Read the following excerpt from an essay about Benny Paret by Norman Mailer.
“And Paret? Paret died on his feet. As he took those eighteen punches, something happened to everyone who was in psychic range of the event. Some part of his death reached out to us. One felt it hover in the air. He was still standing in the ropes, trapped as he had been before; he gave some little half-smile of regret, as if he were saying, ‘I didn’t know I was going to die just yet,’ and then, his head leaning back but still erect, his death came to breathe about him. He began to pass away. As he passed, his limbs descended beneath him, and he sank slowly to the floor. He went down more slowly than any fighter had ever gone down; he went down like a large ship which turns on end and slides second by second into its grave. As he went down, the sound of Griffith’s punches echoed in the mind like a heavy ax in the distance chopping into a wet log.”
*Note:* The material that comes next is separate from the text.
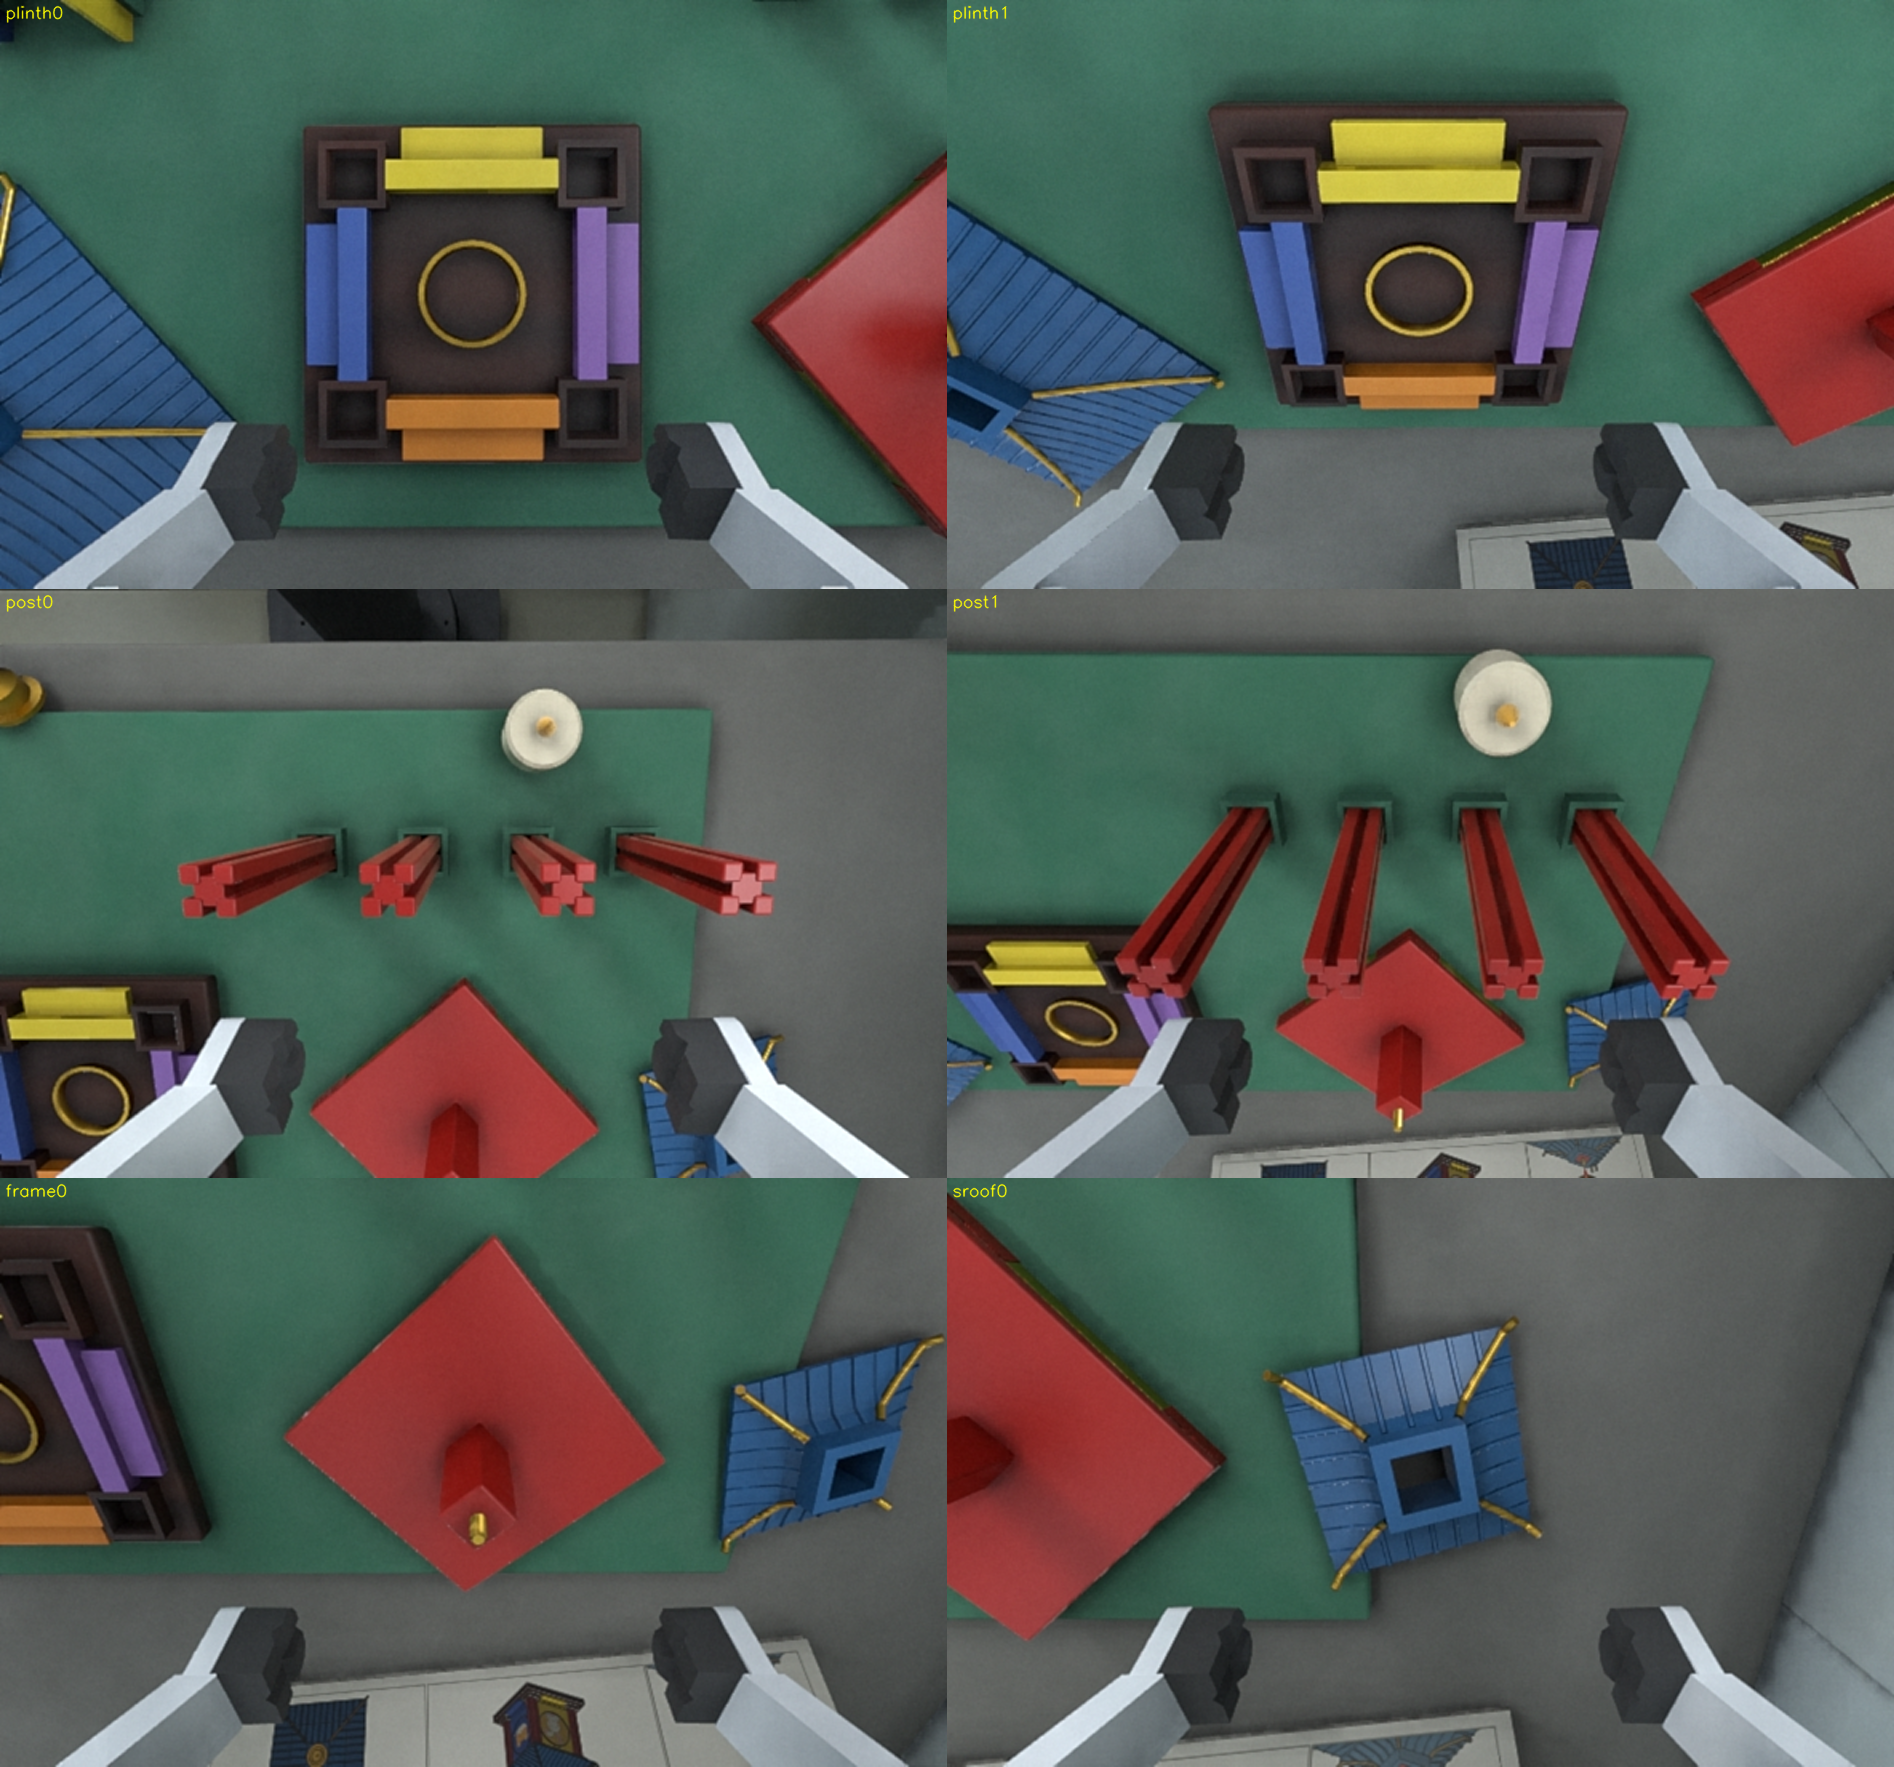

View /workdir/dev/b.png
The chart below reveals Mailer’s mastery of diction, skilled use of imagery and figurative language, and manipulation of syntax. A glance, for example, at sentence nine, which recounts Paret’s fall, illustrates this idea. This lengthy sentence (31 words) is a series of clauses slipping irrevocably into one another, even as Paret slides slowly to the floor. Mailer consciously manipulates syntax to stress the meaning and effect of the sentence.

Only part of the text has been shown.